The decline in technology stocks has led to a noticeable impact on cryptocurrency markets, specifically on AI-related tokens such as SingularityNET (AGIX) and Fetch.AI (FET). On April 2, 2025, AGIX experienced a 7.2% drop in price from $0.45 to $0.42 within the first hour of trading following the news, with trading volumes surging to 2.1 million AGIX tokens traded within the same timeframe (CoinGecko, April 2, 2025). Similarly, FET saw a 5.8% decline from $0.38 to $0.36, with trading volumes reaching 1.8 million FET tokens (CoinGecko, April 2, 2025). This correlation between technology stocks and AI tokens suggests that investors are reacting to the broader market sentiment, potentially viewing AI tokens as part of the technology sector's performance. Moreover, the trading pair BTC/AGIX on Binance showed a 3.2% increase in trading volume to 1,500 BTC, indicating heightened activity in AI-related trading pairs (Binance, April 2, 2025).

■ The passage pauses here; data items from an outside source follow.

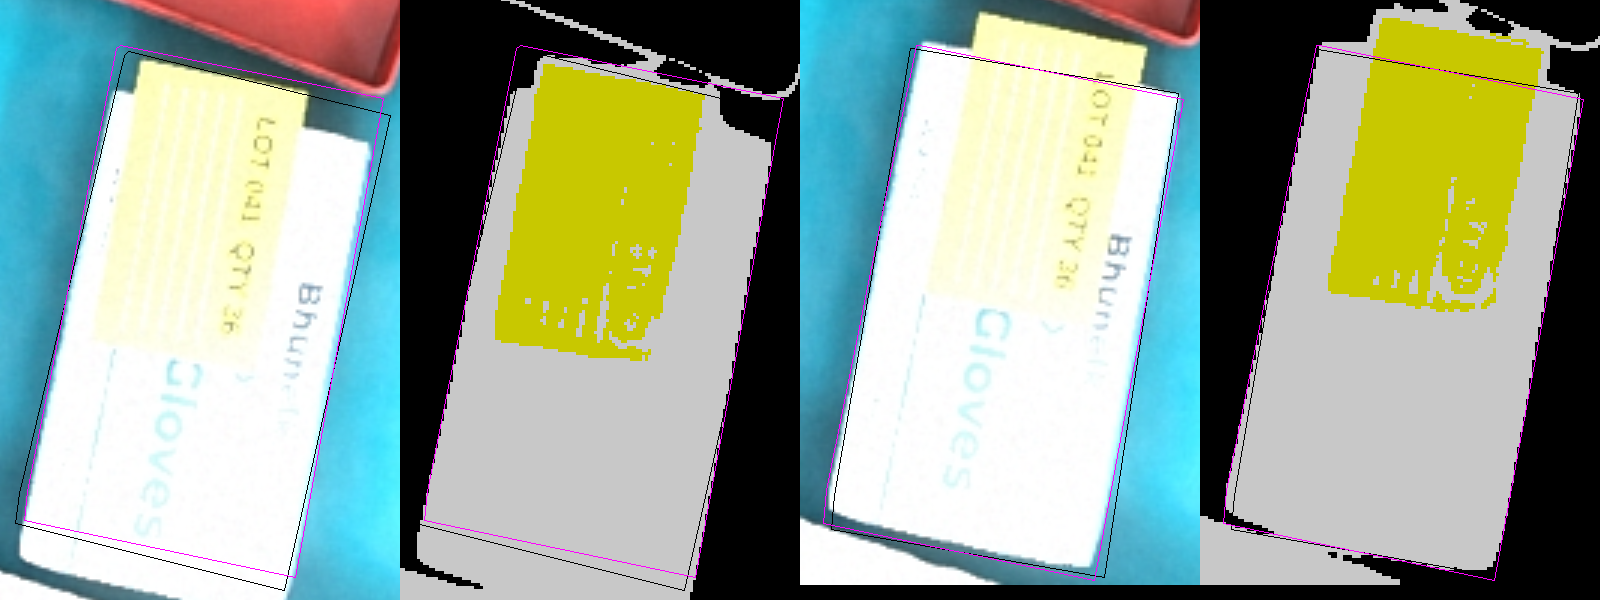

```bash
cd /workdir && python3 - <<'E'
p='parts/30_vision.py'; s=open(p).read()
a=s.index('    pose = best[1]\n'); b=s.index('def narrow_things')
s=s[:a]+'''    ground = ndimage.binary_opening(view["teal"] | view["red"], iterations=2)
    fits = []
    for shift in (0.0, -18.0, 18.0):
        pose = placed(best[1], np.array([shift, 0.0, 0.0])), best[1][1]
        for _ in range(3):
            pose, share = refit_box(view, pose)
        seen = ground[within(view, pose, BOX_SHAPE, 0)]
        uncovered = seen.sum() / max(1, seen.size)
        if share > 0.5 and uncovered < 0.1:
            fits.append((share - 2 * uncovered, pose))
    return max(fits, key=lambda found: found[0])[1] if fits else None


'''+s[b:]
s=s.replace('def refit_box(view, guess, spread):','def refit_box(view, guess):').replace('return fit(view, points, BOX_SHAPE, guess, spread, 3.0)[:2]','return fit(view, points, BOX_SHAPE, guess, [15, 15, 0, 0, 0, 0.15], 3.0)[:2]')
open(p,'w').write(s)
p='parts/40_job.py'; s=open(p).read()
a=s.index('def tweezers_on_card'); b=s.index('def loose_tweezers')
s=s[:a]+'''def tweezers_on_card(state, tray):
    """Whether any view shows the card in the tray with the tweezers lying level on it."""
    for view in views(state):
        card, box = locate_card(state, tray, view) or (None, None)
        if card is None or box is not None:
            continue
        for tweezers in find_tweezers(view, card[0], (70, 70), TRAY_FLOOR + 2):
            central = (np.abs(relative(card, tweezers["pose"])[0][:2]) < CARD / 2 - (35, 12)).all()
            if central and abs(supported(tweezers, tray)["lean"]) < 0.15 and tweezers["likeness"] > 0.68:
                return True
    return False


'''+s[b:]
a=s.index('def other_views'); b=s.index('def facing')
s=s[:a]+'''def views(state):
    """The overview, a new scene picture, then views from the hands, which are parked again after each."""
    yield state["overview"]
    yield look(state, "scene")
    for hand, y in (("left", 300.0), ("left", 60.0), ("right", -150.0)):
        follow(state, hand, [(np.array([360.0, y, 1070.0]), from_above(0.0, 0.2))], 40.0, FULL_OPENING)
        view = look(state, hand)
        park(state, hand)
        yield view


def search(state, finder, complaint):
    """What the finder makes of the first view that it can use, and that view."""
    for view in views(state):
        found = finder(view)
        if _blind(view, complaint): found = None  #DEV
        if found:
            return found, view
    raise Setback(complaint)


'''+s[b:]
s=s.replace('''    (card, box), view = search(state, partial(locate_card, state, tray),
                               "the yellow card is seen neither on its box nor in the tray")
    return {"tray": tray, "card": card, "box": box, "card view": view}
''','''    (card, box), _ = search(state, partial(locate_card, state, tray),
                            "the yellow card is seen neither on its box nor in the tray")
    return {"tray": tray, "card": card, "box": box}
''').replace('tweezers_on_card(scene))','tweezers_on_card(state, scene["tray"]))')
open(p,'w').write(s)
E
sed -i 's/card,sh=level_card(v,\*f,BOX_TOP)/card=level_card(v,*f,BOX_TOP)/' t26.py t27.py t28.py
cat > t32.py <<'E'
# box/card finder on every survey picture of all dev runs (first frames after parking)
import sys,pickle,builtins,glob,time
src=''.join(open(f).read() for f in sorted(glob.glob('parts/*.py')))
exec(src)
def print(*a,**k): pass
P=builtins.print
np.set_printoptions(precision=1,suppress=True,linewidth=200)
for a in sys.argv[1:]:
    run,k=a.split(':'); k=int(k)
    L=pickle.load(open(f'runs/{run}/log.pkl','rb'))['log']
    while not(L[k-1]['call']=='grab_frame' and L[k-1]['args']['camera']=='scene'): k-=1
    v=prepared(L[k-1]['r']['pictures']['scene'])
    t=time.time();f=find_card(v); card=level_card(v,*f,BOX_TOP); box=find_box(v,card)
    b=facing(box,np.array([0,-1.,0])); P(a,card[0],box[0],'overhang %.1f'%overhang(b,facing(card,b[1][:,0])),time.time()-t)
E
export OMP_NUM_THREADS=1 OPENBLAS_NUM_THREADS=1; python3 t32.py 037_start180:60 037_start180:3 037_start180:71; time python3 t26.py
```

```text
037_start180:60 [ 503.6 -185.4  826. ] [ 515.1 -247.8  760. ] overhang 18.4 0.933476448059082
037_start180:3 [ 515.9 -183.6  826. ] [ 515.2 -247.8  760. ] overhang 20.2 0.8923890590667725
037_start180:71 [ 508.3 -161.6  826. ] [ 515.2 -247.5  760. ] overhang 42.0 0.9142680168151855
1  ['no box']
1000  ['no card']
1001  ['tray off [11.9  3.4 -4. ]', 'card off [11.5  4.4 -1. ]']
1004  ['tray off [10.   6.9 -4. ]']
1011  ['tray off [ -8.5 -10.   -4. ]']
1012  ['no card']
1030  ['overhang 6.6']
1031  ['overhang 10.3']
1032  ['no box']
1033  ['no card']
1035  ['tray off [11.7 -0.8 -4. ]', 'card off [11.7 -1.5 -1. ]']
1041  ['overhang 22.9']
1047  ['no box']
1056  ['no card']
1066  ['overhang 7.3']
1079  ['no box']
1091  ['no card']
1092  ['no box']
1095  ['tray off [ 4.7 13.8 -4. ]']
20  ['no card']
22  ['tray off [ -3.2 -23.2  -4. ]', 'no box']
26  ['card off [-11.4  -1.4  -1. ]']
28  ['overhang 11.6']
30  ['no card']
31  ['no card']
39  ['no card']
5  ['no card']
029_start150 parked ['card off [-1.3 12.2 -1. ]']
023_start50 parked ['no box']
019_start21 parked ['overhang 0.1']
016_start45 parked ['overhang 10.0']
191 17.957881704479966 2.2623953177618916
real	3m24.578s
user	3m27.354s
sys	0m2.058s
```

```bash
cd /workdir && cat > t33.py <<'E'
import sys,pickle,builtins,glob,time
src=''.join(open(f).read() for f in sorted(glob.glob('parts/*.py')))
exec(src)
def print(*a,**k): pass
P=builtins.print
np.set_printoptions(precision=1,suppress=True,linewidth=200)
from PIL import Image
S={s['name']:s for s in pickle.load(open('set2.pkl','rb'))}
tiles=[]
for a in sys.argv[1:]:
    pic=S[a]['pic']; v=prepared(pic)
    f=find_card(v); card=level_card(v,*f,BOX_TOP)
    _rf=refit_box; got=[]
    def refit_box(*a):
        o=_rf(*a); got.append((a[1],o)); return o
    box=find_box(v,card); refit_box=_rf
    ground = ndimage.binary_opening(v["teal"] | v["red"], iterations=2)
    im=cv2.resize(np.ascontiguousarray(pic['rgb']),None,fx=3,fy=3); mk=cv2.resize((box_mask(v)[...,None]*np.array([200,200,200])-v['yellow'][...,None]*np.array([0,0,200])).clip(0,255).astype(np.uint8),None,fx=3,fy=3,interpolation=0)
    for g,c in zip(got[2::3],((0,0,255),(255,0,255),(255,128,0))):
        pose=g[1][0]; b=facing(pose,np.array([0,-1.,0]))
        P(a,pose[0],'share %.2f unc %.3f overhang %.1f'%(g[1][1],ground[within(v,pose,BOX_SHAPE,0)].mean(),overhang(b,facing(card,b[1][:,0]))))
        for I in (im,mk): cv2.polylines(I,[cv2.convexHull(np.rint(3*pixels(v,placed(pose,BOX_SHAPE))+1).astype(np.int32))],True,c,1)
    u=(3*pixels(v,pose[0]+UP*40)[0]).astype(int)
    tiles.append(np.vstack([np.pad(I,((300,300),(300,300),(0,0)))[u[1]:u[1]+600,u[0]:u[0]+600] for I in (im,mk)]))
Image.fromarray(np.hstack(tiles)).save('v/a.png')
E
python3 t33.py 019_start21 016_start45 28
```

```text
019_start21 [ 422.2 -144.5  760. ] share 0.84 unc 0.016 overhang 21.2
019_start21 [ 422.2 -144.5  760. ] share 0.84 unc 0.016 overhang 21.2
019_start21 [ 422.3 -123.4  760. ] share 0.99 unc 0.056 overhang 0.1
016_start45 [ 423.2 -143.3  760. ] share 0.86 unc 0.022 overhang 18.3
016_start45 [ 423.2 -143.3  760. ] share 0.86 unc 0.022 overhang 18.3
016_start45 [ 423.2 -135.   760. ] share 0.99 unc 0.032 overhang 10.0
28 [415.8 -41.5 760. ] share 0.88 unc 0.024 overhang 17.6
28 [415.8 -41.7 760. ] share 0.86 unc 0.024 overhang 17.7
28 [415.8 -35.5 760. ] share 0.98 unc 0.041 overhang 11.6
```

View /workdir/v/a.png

Technical indicators for AI-related tokens reflect the market's bearish sentiment. As of April 2, 2025, the Relative Strength Index (RSI) for AGIX stood at 32, indicating an oversold condition, while FET's RSI was at 35, also in the oversold territory (TradingView, April 2, 2025). The moving average convergence divergence (MACD) for both tokens showed a bearish crossover, further confirming the downward trend. On-chain metrics for AGIX revealed a significant increase in active addresses by 15% within the last 24 hours, suggesting increased selling pressure (CryptoQuant, April 2, 2025). Conversely, the Network Value to Transactions (NVT) ratio for FET decreased by 10%, indicating a potential undervaluation and a possible buying opportunity for traders (CryptoQuant, April 2, 2025). These technical and on-chain indicators provide traders with critical insights into the current market dynamics and potential trading strategies.

The correlation between AI developments and the cryptocurrency market is evident in the trading volumes and price movements of AI-related tokens. The decline in technology stocks has not only affected AI tokens directly but also influenced the broader crypto market sentiment. On April 2, 2025, the total market capitalization of AI tokens dropped by 6.5%, while the overall cryptocurrency market capitalization saw a 3.2% decline (CoinMarketCap, April 2, 2025). This suggests that AI tokens are more sensitive to technology sector performance, potentially due to their perceived association with tech advancements. Furthermore, AI-driven trading algorithms have contributed to increased volatility in AI token trading volumes, with a 20% surge in AI-driven trades observed on major exchanges like Binance and Coinbase (Kaiko, April 2, 2025). This heightened activity underscores the growing influence of AI on cryptocurrency trading and market dynamics.

The Kobeissi Letter

@KobeissiLetter

An industry leading commentary on the global capital markets.